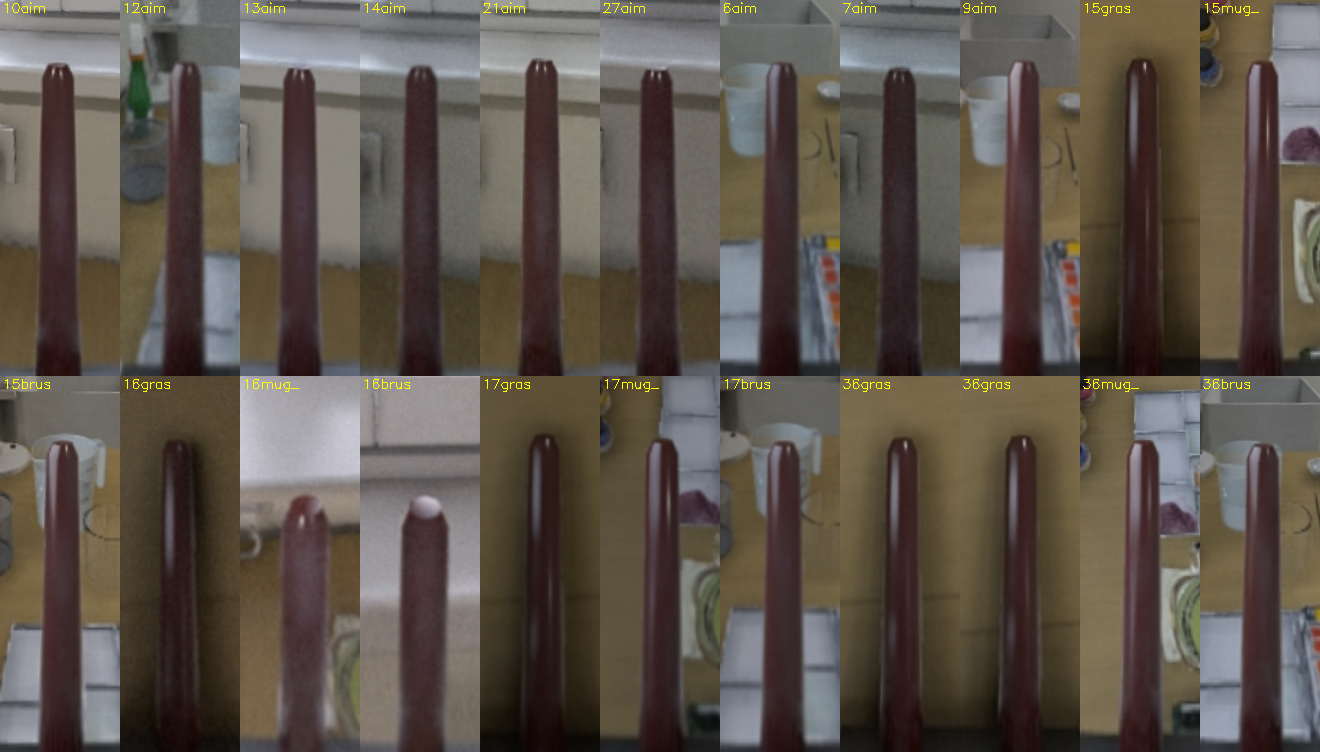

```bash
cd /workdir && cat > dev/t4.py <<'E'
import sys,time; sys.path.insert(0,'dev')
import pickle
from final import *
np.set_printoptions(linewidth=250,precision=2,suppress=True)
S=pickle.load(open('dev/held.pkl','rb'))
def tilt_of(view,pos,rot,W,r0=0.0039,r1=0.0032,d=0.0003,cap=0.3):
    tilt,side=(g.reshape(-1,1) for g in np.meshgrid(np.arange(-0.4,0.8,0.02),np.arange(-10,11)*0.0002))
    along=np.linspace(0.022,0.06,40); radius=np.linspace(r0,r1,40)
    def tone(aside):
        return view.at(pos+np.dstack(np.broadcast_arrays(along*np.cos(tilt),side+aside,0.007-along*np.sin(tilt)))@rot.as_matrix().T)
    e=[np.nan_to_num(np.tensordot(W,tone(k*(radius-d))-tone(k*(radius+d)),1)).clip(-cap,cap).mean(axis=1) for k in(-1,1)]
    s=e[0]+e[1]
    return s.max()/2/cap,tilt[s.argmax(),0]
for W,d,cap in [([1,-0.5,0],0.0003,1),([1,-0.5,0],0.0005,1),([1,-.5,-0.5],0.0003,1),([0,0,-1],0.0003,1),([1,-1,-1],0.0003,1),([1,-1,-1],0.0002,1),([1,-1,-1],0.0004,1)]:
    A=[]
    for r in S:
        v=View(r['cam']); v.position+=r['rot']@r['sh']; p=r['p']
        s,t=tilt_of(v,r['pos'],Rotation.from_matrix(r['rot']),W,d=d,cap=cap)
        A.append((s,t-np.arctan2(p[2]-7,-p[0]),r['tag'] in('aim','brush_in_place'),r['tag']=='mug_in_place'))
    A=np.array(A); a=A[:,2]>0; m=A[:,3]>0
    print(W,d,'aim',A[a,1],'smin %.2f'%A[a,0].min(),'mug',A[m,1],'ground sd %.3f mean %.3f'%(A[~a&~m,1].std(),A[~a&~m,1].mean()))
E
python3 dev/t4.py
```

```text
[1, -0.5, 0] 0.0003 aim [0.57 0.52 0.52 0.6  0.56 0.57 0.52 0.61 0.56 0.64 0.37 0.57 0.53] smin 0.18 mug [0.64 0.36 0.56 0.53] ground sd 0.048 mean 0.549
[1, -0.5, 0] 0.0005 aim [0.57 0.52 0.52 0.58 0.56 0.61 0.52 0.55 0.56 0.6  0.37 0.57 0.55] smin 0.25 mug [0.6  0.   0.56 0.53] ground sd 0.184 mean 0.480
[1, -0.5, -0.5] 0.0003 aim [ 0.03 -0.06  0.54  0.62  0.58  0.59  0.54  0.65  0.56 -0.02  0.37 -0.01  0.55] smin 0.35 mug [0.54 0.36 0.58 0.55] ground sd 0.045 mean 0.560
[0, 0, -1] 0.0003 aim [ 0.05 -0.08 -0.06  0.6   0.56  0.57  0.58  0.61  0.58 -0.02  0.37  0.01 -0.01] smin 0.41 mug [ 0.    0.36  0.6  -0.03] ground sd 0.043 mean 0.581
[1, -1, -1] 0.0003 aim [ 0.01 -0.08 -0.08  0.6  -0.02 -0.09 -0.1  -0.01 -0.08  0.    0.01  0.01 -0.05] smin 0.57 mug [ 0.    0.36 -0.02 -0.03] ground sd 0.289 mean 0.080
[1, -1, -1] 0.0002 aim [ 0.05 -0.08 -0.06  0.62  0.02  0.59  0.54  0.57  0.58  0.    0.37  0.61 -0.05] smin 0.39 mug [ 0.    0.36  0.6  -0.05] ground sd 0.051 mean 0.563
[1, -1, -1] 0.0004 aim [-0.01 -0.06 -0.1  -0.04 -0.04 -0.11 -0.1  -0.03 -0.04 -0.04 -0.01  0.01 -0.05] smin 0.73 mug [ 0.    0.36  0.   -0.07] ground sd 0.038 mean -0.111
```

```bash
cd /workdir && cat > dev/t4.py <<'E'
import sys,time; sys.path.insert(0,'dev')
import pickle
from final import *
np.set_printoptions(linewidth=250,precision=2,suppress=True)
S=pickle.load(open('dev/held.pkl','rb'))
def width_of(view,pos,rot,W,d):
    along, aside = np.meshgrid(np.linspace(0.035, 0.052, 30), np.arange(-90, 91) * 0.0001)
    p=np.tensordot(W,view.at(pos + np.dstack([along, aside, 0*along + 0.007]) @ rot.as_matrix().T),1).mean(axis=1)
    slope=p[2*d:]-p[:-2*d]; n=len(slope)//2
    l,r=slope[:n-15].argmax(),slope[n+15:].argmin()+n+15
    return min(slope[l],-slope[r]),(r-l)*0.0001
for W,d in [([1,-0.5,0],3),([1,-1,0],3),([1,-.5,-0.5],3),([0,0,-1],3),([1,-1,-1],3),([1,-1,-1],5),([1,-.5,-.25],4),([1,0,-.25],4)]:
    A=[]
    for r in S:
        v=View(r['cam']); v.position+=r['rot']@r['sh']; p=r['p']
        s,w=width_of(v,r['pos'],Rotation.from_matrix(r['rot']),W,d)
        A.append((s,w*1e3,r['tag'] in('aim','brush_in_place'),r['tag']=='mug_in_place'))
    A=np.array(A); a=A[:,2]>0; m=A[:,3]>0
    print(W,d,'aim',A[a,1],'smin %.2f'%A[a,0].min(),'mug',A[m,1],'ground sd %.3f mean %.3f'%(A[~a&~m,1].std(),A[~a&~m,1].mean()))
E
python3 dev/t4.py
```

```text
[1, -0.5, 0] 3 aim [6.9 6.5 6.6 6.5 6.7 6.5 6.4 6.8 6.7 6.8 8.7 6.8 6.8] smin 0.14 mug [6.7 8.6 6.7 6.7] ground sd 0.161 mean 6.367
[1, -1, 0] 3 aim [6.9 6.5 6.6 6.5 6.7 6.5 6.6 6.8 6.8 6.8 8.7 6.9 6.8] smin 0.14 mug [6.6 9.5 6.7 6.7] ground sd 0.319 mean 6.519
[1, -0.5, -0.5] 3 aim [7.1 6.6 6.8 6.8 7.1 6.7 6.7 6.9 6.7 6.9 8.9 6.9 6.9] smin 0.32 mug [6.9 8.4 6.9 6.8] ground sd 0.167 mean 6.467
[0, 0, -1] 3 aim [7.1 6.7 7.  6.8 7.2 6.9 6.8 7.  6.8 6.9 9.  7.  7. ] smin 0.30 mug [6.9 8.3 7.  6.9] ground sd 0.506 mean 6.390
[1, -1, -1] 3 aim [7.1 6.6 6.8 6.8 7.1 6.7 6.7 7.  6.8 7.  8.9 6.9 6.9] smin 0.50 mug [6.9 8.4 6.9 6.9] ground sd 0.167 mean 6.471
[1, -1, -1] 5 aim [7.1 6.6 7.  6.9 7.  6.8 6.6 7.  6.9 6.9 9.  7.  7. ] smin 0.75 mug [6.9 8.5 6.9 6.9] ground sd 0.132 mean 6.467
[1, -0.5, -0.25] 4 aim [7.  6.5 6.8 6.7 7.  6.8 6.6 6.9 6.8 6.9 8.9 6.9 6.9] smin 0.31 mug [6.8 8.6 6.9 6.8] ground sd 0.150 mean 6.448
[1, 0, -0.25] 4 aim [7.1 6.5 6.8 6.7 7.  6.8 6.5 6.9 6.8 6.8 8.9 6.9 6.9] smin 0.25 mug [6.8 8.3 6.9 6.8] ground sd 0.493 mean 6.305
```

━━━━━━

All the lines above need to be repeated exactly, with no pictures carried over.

```bash
cd /workdir && cat > dev/t4.py <<'E'
import sys,time; sys.path.insert(0,'dev')
import pickle
from final import *
np.set_printoptions(linewidth=250,precision=2,suppress=True)
S=pickle.load(open('dev/held.pkl','rb'))
def tilt_of(view,pos,rot,W,r0=0.0039,r1=0.0032,d=0.0003,cap=0.3):
    tilt,side=(g.reshape(-1,1) for g in np.meshgrid(np.arange(-0.4,0.8,0.02),np.arange(-10,11)*0.0002))
    along=np.linspace(0.022,0.06,40); radius=np.linspace(r0,r1,40)
    def tone(aside):
        return view.at(pos+np.dstack(np.broadcast_arrays(along*np.cos(tilt),side+aside,0.007-along*np.sin(tilt)))@rot.as_matrix().T)
    e=[np.nan_to_num(np.tensordot(W,tone(k*(radius-d))-tone(k*(radius+d)),1)).clip(-cap,cap).mean(axis=1) for k in(-1,1)]
    s=e[0]+e[1]
    return s.max()/2/cap,tilt[s.argmax(),0]
for W,d,cap in [([1,-0.5,0],0.0003,1),([1,-0.5,0],0.0005,1),([1,-.5,-0.5],0.0003,1),([0,0,-1],0.0003,1),([1,-1,-1],0.0003,1),([1,-1,-1],0.0002,1),([1,-1,-1],0.0004,1)]:
    A=[]
    for r in S:
        v=View(r['cam']); v.position+=r['rot']@r['sh']; p=r['p']
        s,t=tilt_of(v,r['pos'],Rotation.from_matrix(r['rot']),W,d=d,cap=cap)
        A.append((s,t-np.arctan2(p[2]-7,-p[0]),r['tag'] in('aim','brush_in_place'),r['tag']=='mug_in_place'))
    A=np.array(A); a=A[:,2]>0; m=A[:,3]>0
    print(W,d,'aim',A[a,1],'smin %.2f'%A[a,0].min(),'mug',A[m,1],'ground sd %.3f mean %.3f'%(A[~a&~m,1].std(),A[~a&~m,1].mean()))
E
python3 dev/t4.py
```

```text
[1, -0.5, 0] 0.0003 aim [0.57 0.52 0.52 0.6  0.56 0.57 0.52 0.61 0.56 0.64 0.37 0.57 0.53] smin 0.18 mug [0.64 0.36 0.56 0.53] ground sd 0.048 mean 0.549
[1, -0.5, 0] 0.0005 aim [0.57 0.52 0.52 0.58 0.56 0.61 0.52 0.55 0.56 0.6  0.37 0.57 0.55] smin 0.25 mug [0.6  0.   0.56 0.53] ground sd 0.184 mean 0.480
[1, -0.5, -0.5] 0.0003 aim [ 0.03 -0.06  0.54  0.62  0.58  0.59  0.54  0.65  0.56 -0.02  0.37 -0.01  0.55] smin 0.35 mug [0.54 0.36 0.58 0.55] ground sd 0.045 mean 0.560
[0, 0, -1] 0.0003 aim [ 0.05 -0.08 -0.06  0.6   0.56  0.57  0.58  0.61  0.58 -0.02  0.37  0.01 -0.01] smin 0.41 mug [ 0.    0.36  0.6  -0.03] ground sd 0.043 mean 0.581
[1, -1, -1] 0.0003 aim [ 0.01 -0.08 -0.08  0.6  -0.02 -0.09 -0.1  -0.01 -0.08  0.    0.01  0.01 -0.05] smin 0.57 mug [ 0.    0.36 -0.02 -0.03] ground sd 0.289 mean 0.080
[1, -1, -1] 0.0002 aim [ 0.05 -0.08 -0.06  0.62  0.02  0.59  0.54  0.57  0.58  0.    0.37  0.61 -0.05] smin 0.39 mug [ 0.    0.36  0.6  -0.05] ground sd 0.051 mean 0.563
[1, -1, -1] 0.0004 aim [-0.01 -0.06 -0.1  -0.04 -0.04 -0.11 -0.1  -0.03 -0.04 -0.04 -0.01  0.01 -0.05] smin 0.73 mug [ 0.    0.36  0.   -0.07] ground sd 0.038 mean -0.111
```

```bash
cd /workdir && cat > dev/t4.py <<'E'
import sys,time; sys.path.insert(0,'dev')
import pickle
from final import *
np.set_printoptions(linewidth=250,precision=2,suppress=True)
S=pickle.load(open('dev/held.pkl','rb'))
def width_of(view,pos,rot,W,d):
    along, aside = np.meshgrid(np.linspace(0.035, 0.052, 30), np.arange(-90, 91) * 0.0001)
    p=np.tensordot(W,view.at(pos + np.dstack([along, aside, 0*along + 0.007]) @ rot.as_matrix().T),1).mean(axis=1)
    slope=p[2*d:]-p[:-2*d]; n=len(slope)//2
    l,r=slope[:n-15].argmax(),slope[n+15:].argmin()+n+15
    return min(slope[l],-slope[r]),(r-l)*0.0001
for W,d in [([1,-0.5,0],3),([1,-1,0],3),([1,-.5,-0.5],3),([0,0,-1],3),([1,-1,-1],3),([1,-1,-1],5),([1,-.5,-.25],4),([1,0,-.25],4)]:
    A=[]
    for r in S:
        v=View(r['cam']); v.position+=r['rot']@r['sh']; p=r['p']
        s,w=width_of(v,r['pos'],Rotation.from_matrix(r['rot']),W,d)
        A.append((s,w*1e3,r['tag'] in('aim','brush_in_place'),r['tag']=='mug_in_place'))
    A=np.array(A); a=A[:,2]>0; m=A[:,3]>0
    print(W,d,'aim',A[a,1],'smin %.2f'%A[a,0].min(),'mug',A[m,1],'ground sd %.3f mean %.3f'%(A[~a&~m,1].std(),A[~a&~m,1].mean()))
E
python3 dev/t4.py
```

```text
[1, -0.5, 0] 3 aim [6.9 6.5 6.6 6.5 6.7 6.5 6.4 6.8 6.7 6.8 8.7 6.8 6.8] smin 0.14 mug [6.7 8.6 6.7 6.7] ground sd 0.161 mean 6.367
[1, -1, 0] 3 aim [6.9 6.5 6.6 6.5 6.7 6.5 6.6 6.8 6.8 6.8 8.7 6.9 6.8] smin 0.14 mug [6.6 9.5 6.7 6.7] ground sd 0.319 mean 6.519
[1, -0.5, -0.5] 3 aim [7.1 6.6 6.8 6.8 7.1 6.7 6.7 6.9 6.7 6.9 8.9 6.9 6.9] smin 0.32 mug [6.9 8.4 6.9 6.8] ground sd 0.167 mean 6.467
[0, 0, -1] 3 aim [7.1 6.7 7.  6.8 7.2 6.9 6.8 7.  6.8 6.9 9.  7.  7. ] smin 0.30 mug [6.9 8.3 7.  6.9] ground sd 0.506 mean 6.390
[1, -1, -1] 3 aim [7.1 6.6 6.8 6.8 7.1 6.7 6.7 7.  6.8 7.  8.9 6.9 6.9] smin 0.50 mug [6.9 8.4 6.9 6.9] ground sd 0.167 mean 6.471
[1, -1, -1] 5 aim [7.1 6.6 7.  6.9 7.  6.8 6.6 7.  6.9 6.9 9.  7.  7. ] smin 0.75 mug [6.9 8.5 6.9 6.9] ground sd 0.132 mean 6.467
[1, -0.5, -0.25] 4 aim [7.  6.5 6.8 6.7 7.  6.8 6.6 6.9 6.8 6.9 8.9 6.9 6.9] smin 0.31 mug [6.8 8.6 6.9 6.8] ground sd 0.150 mean 6.448
[1, 0, -0.25] 4 aim [7.1 6.5 6.8 6.7 7.  6.8 6.5 6.9 6.8 6.8 8.9 6.9 6.9] smin 0.25 mug [6.8 8.3 6.9 6.8] ground sd 0.493 mean 6.305
```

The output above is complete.